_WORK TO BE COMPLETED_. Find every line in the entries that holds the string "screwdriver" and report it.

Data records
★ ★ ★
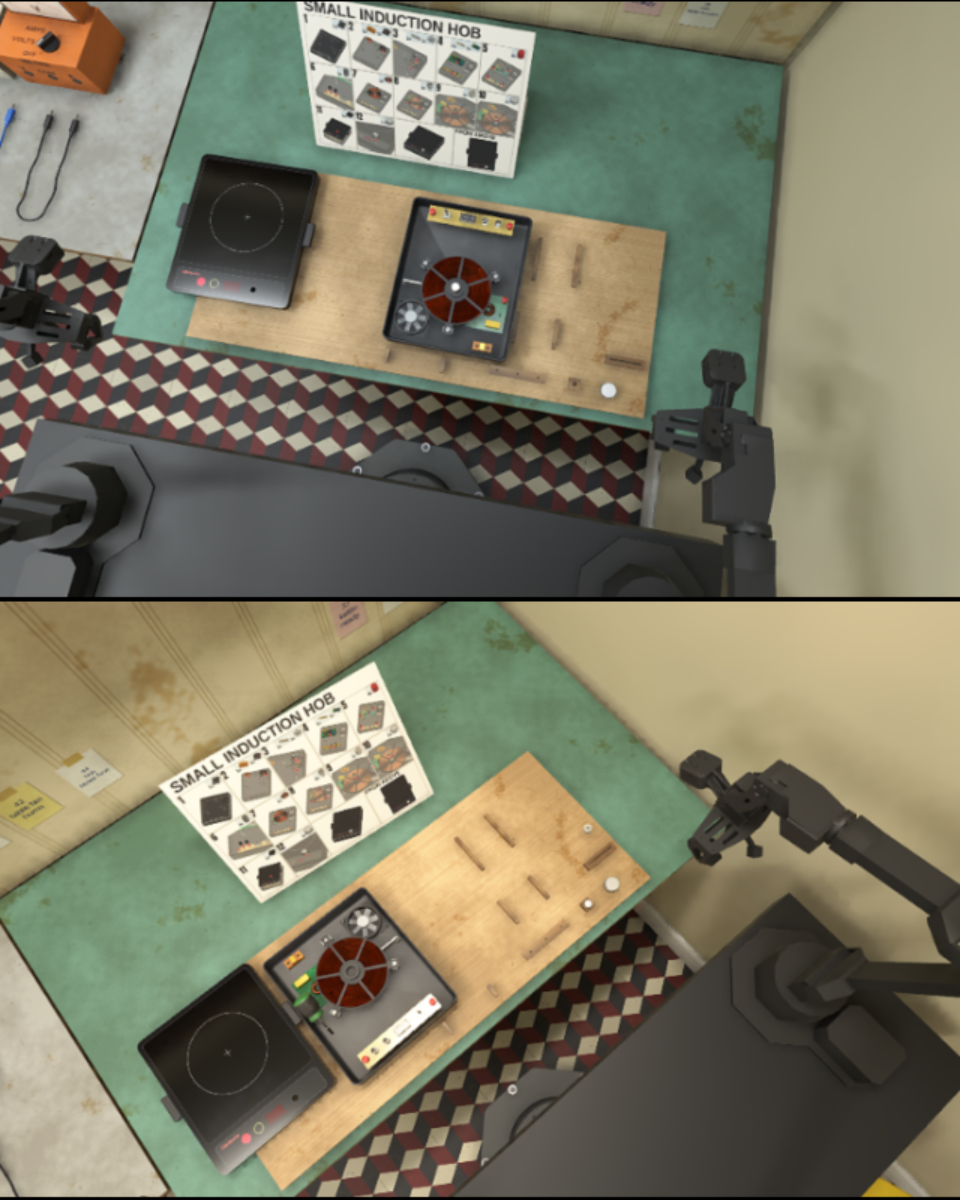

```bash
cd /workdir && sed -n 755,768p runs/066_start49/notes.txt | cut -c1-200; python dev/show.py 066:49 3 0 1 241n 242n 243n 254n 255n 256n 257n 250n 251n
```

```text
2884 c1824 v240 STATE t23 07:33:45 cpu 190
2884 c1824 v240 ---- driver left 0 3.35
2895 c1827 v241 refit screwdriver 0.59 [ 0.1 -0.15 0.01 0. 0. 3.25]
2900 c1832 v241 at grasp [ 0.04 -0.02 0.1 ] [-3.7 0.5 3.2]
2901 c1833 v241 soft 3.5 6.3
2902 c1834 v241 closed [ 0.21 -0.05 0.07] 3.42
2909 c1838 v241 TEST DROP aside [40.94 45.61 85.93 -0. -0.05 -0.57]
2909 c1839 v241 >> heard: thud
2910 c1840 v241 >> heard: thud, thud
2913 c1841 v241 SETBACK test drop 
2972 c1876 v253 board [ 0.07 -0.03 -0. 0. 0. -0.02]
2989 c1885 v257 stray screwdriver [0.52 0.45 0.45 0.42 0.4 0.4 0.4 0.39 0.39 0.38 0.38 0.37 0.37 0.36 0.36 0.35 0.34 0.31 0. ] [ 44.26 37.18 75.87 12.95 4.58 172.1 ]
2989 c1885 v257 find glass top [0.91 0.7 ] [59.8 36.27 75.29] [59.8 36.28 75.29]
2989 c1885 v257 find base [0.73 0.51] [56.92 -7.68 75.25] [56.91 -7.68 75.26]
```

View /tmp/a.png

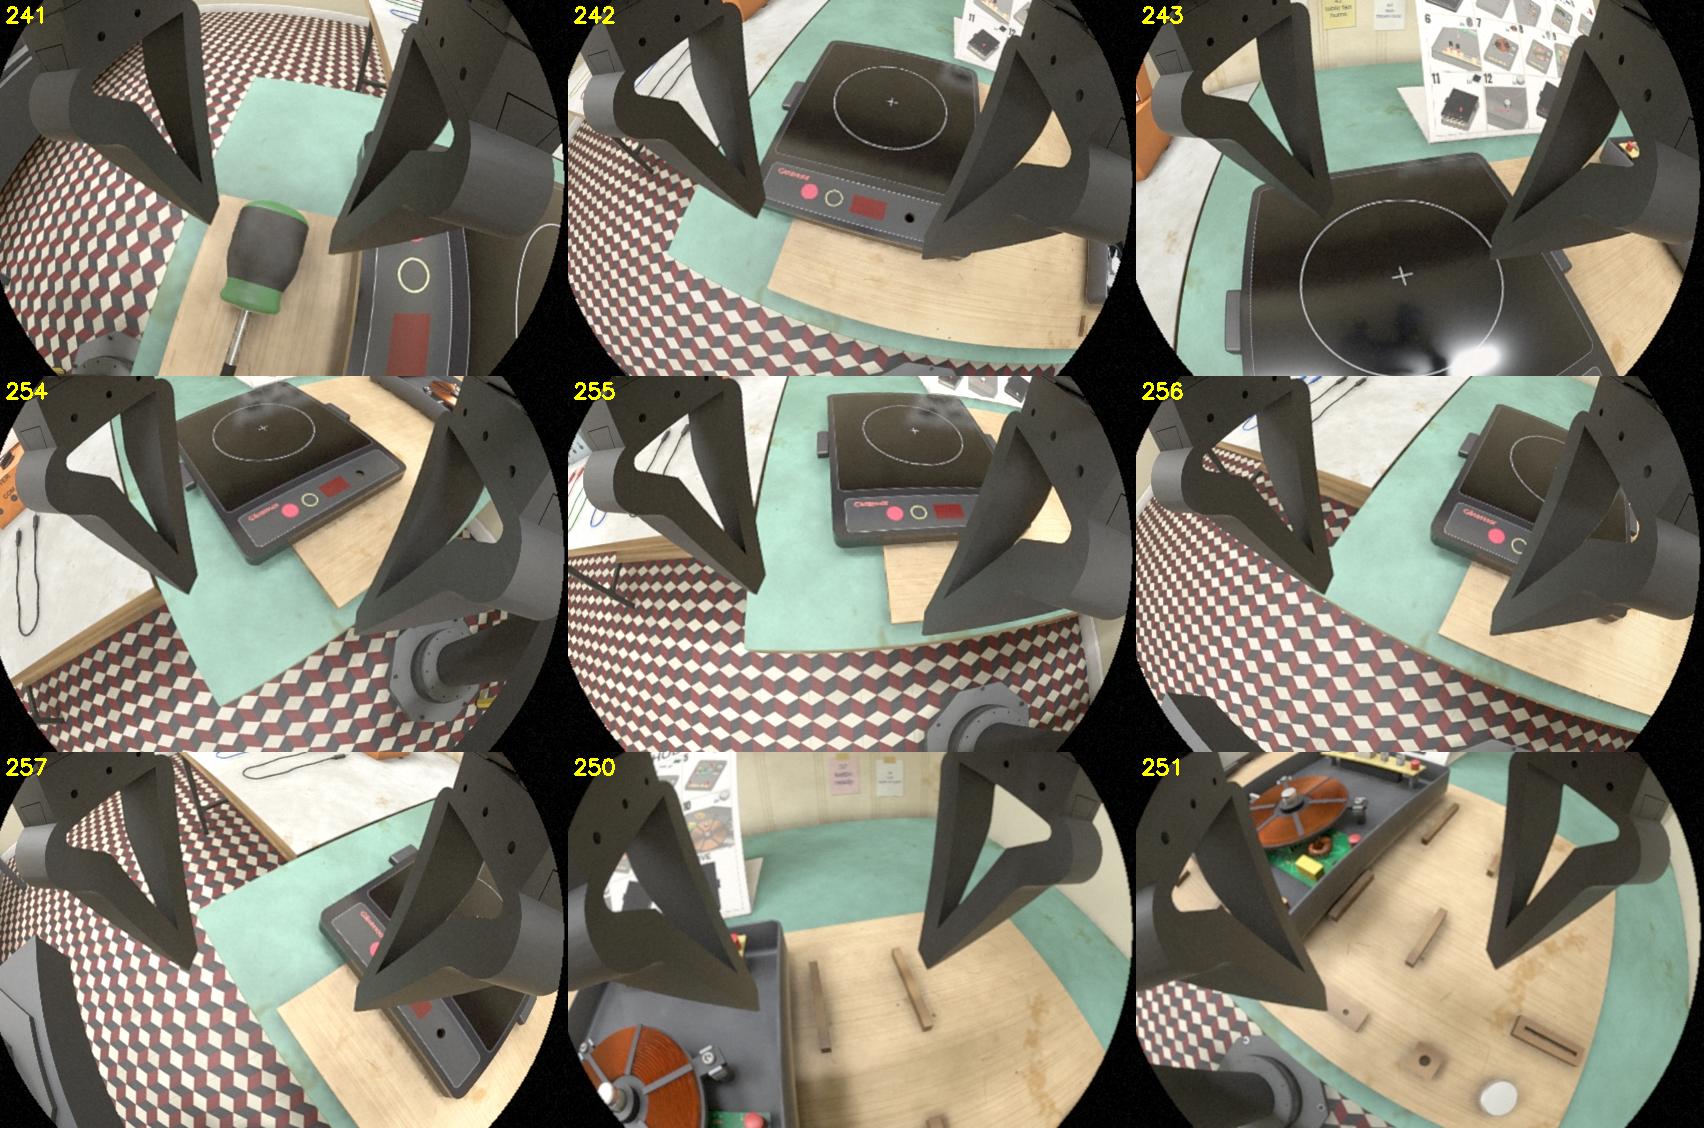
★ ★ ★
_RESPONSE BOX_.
2895 c1827 v241 refit screwdriver 0.59 [ 0.1 -0.15 0.01 0. 0. 3.25]
2989 c1885 v257 stray screwdriver [0.52 0.45 0.45 0.42 0.4 0.4 0.4 0.39 0.39 0.38 0.38 0.37 0.37 0.36 0.36 0.35 0.34 0.31 0. ] [ 44.26 37.18 75.87 12.95 4.58 172.1 ]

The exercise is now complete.